Recep Zühtü Soyak henüz 1919 yılında Milli Mücadele’ye katılmış, ölümüne kadar Mustafa Kemal
Atatürk’ün en yakınları arasında yer almış bir şahsiyettir. Çok iyi bir silahşor olduğu rivayet edilen Recep Zühtü Bey’in, Mustafa Kemal Paşa’ya ölümüne sadık olan çekirdek kadronun, kimi kaynaklarda geçen isimlendirmeyle “Serez Fedaileri”nin önemli halkalarından biri olduğu da pek çok hatıratta ifade edilir.
Hakkında birçok söylenti olan Recep Zühtü’nün, Fatma Medeniye Hanım’la yaşadığı fırtınalı aşk ve sonrasında genç kadını öldürmesi ise onun hayatının en tartışmalı döneminin perdesini açmıştır. Atatürk’ün cinayeti duyduğunda “Kanuni icabı yapılmalıdır,” dediği rivayet edilmekle birlikte süreç pek de öyle ilerlemez. Olaydan iki gün önce yapılan seçimlerde Zonguldak milletvekilliğine intihap olunan Recep Zühtü, Fatma Medeniye’yi “cinnet halinde vurduğu ve yapılan muayene sonucunda cezai ehliyetinin olmadığı”na dair bir raporla cinayet suçundan beraat eder. Hemen sonrasında ise TBMM’ye giderek yemin eder ve mebusluğa başlar.
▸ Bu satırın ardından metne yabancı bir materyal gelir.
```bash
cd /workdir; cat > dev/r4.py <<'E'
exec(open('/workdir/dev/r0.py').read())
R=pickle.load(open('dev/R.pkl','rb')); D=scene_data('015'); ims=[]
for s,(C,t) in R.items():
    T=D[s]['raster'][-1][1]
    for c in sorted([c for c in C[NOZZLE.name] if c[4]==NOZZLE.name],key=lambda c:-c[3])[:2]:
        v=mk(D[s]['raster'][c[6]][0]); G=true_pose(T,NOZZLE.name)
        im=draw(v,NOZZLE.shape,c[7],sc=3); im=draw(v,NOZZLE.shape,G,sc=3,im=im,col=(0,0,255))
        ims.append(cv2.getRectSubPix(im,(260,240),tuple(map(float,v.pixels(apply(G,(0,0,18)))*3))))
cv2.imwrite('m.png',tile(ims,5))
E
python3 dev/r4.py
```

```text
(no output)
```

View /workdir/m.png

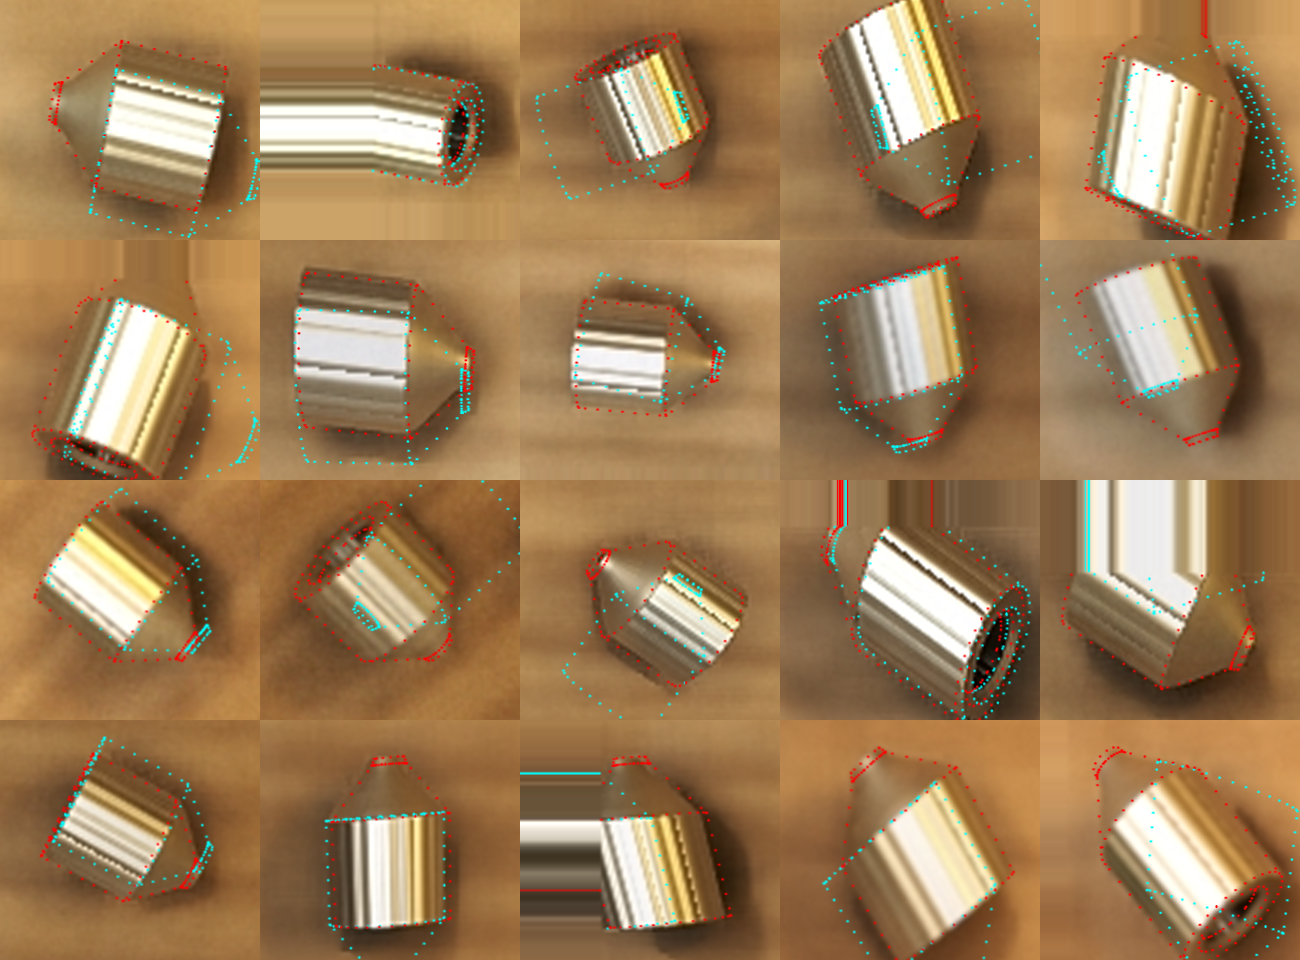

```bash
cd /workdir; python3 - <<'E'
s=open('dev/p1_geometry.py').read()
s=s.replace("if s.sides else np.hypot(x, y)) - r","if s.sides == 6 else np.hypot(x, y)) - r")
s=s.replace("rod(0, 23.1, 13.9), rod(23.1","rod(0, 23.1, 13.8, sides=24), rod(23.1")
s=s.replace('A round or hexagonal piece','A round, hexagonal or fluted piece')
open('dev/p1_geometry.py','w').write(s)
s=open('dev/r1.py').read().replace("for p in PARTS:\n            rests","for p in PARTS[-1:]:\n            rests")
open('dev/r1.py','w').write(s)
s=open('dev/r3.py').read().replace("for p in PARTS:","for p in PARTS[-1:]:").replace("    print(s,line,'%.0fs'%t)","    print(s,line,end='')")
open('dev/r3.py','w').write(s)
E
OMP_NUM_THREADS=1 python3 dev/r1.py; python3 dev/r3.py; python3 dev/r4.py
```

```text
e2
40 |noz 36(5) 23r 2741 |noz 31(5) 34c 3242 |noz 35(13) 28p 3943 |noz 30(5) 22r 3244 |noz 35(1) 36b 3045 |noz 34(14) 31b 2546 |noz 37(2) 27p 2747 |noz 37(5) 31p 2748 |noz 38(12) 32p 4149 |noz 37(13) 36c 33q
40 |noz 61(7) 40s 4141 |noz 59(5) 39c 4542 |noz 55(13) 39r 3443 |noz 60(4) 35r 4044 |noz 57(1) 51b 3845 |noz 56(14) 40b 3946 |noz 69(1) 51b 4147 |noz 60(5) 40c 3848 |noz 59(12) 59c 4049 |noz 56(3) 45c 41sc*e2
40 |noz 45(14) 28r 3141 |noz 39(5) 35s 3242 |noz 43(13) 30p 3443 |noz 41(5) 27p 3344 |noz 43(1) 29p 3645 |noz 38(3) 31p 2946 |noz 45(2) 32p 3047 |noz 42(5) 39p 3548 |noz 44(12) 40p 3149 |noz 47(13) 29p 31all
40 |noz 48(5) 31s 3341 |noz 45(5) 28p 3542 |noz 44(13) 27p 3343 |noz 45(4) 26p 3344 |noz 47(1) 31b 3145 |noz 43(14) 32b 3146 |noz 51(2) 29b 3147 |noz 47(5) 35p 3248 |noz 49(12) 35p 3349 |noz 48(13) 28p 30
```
Feridun Büyükyıldız, Recep Zühtü ve Fatma Medeniye’nin hikâyesi çerçevesinde Cumhuriyet’in ilk yıllarına farklı bir bakış açısı getiriyor. Bir dönem romanı olarak kaleme alınan bu eserde, tarihi gerçeklerden, kişilerden ve olaylardan esinlenilmiş, bir mebusun hayatı üzerinden dönemin namuslu bir eleştirisi yapılmaya gayret edilmiştir.